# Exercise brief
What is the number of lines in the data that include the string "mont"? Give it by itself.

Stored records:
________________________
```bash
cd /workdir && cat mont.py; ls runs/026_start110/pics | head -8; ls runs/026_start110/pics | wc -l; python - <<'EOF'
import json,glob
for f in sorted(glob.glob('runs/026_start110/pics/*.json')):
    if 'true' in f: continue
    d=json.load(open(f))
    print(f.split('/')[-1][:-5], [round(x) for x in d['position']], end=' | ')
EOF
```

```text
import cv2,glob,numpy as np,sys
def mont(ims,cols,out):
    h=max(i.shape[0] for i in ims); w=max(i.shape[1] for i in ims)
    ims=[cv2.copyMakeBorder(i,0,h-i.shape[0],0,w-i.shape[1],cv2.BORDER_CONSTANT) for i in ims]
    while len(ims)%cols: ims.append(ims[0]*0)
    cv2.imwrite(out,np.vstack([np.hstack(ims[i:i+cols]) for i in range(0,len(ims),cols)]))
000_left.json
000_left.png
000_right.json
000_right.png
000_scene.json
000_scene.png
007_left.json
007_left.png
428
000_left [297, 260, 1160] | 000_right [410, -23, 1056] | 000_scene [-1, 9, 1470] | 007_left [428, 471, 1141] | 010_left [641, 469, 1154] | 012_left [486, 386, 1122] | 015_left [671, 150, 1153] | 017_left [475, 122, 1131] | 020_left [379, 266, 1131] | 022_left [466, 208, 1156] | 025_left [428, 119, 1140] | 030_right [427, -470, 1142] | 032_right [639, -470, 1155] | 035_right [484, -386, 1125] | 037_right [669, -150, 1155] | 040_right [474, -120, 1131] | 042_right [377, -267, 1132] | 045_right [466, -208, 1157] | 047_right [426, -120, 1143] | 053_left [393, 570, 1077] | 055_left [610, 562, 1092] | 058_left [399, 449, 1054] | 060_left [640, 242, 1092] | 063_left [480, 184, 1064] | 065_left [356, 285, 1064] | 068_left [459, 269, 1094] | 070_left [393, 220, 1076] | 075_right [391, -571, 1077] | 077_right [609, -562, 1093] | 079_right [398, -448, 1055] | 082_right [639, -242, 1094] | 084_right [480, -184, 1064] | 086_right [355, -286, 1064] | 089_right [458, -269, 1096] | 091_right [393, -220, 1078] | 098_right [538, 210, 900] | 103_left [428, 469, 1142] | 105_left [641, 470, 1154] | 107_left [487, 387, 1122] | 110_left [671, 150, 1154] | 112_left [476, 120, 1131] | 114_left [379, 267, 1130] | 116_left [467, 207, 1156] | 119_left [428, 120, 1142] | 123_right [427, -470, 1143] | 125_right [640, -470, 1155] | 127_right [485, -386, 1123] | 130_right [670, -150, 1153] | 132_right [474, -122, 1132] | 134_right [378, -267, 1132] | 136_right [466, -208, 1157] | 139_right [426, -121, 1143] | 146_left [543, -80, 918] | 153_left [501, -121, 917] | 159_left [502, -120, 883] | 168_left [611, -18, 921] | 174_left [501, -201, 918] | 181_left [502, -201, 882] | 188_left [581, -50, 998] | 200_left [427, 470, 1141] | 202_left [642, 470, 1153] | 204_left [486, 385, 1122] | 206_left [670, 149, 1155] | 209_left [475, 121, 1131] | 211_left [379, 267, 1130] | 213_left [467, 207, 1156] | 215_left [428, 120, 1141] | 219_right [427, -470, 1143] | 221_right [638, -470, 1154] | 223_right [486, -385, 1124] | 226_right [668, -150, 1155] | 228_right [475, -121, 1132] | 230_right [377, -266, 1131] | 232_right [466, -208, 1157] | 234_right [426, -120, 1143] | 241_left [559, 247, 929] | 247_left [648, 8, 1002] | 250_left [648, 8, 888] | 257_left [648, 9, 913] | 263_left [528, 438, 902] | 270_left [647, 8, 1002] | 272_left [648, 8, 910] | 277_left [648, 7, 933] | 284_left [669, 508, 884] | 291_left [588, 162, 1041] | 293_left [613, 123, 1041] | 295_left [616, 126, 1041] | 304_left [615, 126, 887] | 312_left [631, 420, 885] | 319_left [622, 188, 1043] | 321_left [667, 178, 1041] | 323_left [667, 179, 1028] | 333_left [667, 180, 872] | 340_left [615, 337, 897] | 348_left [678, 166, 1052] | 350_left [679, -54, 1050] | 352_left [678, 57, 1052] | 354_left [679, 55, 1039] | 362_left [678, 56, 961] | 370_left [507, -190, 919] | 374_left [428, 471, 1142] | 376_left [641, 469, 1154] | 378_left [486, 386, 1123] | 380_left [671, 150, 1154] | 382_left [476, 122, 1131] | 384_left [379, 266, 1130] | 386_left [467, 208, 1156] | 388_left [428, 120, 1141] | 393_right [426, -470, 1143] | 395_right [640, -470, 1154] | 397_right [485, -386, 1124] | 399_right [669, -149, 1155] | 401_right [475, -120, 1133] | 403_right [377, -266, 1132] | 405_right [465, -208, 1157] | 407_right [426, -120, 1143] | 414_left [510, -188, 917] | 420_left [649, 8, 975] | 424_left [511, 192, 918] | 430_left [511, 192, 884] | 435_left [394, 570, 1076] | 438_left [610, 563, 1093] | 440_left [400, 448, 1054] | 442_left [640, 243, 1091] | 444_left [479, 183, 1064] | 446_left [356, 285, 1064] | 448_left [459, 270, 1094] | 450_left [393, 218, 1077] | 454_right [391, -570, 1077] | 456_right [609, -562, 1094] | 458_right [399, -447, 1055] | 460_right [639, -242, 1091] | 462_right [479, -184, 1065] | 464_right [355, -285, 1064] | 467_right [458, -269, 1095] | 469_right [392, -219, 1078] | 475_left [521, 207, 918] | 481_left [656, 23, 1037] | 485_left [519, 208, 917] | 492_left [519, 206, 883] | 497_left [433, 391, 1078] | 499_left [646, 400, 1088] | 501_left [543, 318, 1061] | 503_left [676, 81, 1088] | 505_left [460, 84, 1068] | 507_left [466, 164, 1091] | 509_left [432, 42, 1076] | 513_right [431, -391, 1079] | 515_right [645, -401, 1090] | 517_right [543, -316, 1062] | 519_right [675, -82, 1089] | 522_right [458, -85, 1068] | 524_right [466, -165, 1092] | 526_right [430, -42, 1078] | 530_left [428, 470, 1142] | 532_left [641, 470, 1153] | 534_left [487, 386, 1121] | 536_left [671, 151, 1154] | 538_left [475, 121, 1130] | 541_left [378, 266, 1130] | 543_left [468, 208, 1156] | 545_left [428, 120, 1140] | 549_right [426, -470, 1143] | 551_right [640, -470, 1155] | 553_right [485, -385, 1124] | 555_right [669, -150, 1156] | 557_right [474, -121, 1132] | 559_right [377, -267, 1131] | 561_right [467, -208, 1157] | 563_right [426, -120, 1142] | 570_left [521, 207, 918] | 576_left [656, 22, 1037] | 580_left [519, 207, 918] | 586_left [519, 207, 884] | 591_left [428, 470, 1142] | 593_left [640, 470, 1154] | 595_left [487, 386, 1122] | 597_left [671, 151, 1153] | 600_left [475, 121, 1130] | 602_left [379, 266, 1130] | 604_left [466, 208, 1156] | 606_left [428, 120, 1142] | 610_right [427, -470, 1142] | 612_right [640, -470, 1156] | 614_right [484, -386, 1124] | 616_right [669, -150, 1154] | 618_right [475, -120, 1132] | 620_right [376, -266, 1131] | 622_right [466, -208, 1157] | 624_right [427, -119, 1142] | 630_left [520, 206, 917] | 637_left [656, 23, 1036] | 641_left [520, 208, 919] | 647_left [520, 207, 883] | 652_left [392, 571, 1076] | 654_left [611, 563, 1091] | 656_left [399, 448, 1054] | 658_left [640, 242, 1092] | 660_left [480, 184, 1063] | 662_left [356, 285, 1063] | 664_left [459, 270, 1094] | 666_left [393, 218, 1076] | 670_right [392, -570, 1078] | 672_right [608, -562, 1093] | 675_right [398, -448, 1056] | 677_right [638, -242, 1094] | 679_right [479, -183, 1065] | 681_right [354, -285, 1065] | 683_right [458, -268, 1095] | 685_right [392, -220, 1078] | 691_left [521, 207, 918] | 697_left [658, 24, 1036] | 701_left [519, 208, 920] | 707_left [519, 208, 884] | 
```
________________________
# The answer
2